No Job Either Good or Bad but Politics Makes It So

If you hear somebody talking about the U.S. “jobs problem,” ask which one.

Let’s talk about three: First, even as unemployment has inched down, the economy has created barely enough jobs to match population growth. Second, this enormous labor-market “slack” has stifled workers’ bargaining power and kept wages low. Third, even with a “tighter” labor market, workers would still be in a weak bargaining position due to policies that have undermined unions, the welfare state, and labor-market regulation.

First, the Great Recession has left the U.S. with an enormous jobs hole. The silver lining of declining unemployment—down from 10 percent to about 7.5 percent over the last few years—surrounds a gigantic dark cloud: The employment-to-population ratio fell dramatically during the recession and has hardly budged since.

That’s because labor-force participation, the percentage of working-age individuals who are employed or looking for work, has plummeted. “It’s the lack of job opportunities,” argues Heidi Schierholz of the Economic Policy Institute, “that is keeping these workers from working or seeking work.” A stimulus too small to make up for the collapse in private spending and a premature turn toward deficit reduction have helped keep us in this hole.

Whether a job is good or bad is not an inherent fact of the kind of work done. Manufacturing jobs became “good jobs” due to unionization, full-employment policies, labor-market regulations, etc.

Next, high unemployment makes it hard for workers to bargain higher wages or better working conditions. In May, the International Labor Organization published research showing what looks like a “tradeoff” between employment growth and “job quality” since 2007.

This doesn’t mean, warns economist Dean Baker of the Center for Economic and Policy Research (CEPR), that we “have to kick workers in the face to have a good economy.” Rather, employment in high-quality jobs tends to be stable, while workers in low-quality jobs lack job security. Therefore, low-quality jobs tend to disappear during downturns (making average job quality rise) and reappear during recoveries (making average job quality fall).

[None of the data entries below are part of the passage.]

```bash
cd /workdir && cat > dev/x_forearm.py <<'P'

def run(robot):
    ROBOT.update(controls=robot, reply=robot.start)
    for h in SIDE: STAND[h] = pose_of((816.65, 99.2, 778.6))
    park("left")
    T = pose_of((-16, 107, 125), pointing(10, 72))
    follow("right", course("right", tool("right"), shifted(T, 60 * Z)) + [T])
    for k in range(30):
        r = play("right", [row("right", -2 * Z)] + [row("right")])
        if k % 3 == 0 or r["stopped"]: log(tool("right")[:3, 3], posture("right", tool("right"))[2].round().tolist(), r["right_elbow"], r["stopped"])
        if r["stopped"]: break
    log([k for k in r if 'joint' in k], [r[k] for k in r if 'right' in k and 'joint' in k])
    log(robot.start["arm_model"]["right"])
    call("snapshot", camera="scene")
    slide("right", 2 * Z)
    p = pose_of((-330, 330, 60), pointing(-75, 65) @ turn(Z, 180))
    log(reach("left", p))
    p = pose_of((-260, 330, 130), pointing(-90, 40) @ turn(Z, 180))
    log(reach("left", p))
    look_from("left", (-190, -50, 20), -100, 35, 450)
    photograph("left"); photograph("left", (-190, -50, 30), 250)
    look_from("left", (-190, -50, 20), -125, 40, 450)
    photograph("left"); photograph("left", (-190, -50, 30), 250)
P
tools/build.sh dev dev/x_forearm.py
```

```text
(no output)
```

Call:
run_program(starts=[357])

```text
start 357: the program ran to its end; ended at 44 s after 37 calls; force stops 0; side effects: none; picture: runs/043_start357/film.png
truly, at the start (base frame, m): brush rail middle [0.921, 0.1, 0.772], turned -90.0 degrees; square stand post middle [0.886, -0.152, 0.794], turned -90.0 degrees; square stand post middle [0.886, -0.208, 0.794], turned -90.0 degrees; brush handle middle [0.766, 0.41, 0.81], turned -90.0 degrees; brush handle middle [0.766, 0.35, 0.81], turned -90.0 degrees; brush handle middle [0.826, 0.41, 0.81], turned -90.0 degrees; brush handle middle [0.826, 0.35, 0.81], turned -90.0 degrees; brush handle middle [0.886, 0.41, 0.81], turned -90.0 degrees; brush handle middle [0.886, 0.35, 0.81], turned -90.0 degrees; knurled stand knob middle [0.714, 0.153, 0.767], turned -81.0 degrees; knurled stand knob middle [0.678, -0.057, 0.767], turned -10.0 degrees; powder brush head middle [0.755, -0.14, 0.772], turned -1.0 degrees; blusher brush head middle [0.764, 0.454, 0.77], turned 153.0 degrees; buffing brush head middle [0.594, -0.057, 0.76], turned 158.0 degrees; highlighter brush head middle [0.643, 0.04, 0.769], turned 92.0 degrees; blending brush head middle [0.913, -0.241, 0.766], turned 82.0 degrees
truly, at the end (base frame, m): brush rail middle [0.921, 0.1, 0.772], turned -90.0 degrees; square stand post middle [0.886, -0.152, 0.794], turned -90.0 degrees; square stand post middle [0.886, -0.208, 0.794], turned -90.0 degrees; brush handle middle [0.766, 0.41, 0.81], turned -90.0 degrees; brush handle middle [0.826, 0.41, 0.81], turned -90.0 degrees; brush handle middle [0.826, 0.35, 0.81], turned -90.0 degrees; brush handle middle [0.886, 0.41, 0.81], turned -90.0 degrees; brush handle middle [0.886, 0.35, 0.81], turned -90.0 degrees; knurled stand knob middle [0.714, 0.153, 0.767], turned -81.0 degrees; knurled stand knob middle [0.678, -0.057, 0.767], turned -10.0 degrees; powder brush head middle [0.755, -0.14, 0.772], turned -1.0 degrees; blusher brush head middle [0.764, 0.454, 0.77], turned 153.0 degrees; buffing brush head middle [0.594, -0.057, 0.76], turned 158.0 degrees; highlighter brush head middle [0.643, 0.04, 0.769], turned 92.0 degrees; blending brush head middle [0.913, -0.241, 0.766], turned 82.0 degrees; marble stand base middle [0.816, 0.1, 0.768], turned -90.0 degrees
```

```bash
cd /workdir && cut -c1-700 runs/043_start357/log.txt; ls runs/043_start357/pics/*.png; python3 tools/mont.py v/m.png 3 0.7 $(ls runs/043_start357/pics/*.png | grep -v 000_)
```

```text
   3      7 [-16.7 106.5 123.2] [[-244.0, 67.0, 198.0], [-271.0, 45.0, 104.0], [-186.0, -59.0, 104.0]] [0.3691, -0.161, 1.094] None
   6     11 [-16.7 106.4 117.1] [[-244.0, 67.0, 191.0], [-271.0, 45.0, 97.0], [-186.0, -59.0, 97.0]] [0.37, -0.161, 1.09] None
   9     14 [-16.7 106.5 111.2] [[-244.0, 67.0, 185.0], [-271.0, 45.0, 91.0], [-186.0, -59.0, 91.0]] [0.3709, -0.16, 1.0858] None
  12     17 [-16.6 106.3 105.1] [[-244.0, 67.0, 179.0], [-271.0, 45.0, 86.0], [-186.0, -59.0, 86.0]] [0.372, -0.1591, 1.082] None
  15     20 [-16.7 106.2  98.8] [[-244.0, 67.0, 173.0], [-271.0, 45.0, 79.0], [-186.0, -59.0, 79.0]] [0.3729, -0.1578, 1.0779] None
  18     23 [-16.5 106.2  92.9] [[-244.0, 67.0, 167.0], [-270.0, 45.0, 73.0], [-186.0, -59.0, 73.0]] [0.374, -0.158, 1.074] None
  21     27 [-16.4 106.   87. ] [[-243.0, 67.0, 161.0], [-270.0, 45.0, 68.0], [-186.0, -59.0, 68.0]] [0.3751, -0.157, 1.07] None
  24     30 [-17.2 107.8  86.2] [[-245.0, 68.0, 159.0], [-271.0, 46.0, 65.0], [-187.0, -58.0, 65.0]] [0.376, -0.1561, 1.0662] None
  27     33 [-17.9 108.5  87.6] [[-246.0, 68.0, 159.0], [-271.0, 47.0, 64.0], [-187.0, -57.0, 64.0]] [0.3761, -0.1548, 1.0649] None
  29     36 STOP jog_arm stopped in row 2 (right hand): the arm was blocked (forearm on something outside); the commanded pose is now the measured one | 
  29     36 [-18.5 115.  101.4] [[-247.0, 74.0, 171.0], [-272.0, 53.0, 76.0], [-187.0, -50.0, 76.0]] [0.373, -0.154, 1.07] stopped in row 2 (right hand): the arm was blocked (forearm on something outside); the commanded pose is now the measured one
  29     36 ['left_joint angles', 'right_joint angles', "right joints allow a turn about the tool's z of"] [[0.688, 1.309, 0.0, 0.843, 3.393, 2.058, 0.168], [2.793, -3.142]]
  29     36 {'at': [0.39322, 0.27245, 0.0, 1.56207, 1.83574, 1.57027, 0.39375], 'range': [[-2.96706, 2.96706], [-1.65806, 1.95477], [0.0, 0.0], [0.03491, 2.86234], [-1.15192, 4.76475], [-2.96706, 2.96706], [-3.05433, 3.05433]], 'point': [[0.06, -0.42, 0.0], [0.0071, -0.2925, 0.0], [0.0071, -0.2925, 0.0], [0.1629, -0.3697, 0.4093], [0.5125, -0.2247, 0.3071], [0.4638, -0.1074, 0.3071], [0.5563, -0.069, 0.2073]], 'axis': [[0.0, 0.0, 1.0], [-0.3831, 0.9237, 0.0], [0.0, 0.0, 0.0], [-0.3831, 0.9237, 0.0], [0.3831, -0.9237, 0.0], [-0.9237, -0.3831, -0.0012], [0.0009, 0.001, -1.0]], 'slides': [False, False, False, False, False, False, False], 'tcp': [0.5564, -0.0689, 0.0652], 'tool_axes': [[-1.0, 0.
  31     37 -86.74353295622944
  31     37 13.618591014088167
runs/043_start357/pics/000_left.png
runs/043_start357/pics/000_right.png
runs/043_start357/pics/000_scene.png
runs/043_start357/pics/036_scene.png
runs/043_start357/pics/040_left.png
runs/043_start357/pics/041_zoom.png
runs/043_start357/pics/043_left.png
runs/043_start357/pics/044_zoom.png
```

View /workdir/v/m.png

On the flip-side, recoveries and booms also mean “tighter” labor markets, which increase workers’ bargaining power and so should increase job quality. This effect typically kicks in, however, only when the unemployment rate gets quite low—below 5 percent—and we’re a long way from there. With economic growth resuming but wages stagnant, corporate profits now account for a near-record percentage of total income. This helps explain why corporations have been content with policies allowing the crisis to drag on through years of lethargic “recovery.”

Finally, lack of high-quality jobs is no mere cyclical issue. It has been a central problem for three decades. Economists tend to emphasize the seemingly inexorable forces of globalization and technological change, insinuating that the lack of good jobs is an unavoidable fact of life.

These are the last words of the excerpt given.